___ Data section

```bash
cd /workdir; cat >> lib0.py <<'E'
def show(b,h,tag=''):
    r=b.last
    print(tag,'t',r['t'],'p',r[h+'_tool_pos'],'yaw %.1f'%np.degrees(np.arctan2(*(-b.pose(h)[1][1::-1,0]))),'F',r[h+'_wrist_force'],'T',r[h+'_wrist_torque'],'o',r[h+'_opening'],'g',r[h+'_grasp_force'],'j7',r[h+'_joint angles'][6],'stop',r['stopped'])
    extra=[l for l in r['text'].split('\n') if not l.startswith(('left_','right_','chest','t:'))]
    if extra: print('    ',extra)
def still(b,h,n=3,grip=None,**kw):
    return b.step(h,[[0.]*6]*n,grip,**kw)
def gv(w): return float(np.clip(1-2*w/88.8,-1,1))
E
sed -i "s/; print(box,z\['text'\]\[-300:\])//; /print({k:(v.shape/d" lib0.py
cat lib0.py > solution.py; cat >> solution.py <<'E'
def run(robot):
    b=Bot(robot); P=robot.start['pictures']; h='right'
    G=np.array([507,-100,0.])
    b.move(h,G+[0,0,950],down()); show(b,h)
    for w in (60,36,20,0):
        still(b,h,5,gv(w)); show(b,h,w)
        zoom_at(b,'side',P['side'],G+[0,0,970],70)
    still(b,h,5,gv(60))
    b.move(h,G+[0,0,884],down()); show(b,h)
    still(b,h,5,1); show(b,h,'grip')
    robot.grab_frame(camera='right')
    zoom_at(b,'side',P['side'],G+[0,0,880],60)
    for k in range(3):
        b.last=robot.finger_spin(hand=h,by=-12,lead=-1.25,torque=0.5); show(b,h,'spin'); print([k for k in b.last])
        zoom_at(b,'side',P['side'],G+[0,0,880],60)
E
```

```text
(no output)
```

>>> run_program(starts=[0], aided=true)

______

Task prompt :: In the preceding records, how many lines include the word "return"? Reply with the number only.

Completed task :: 2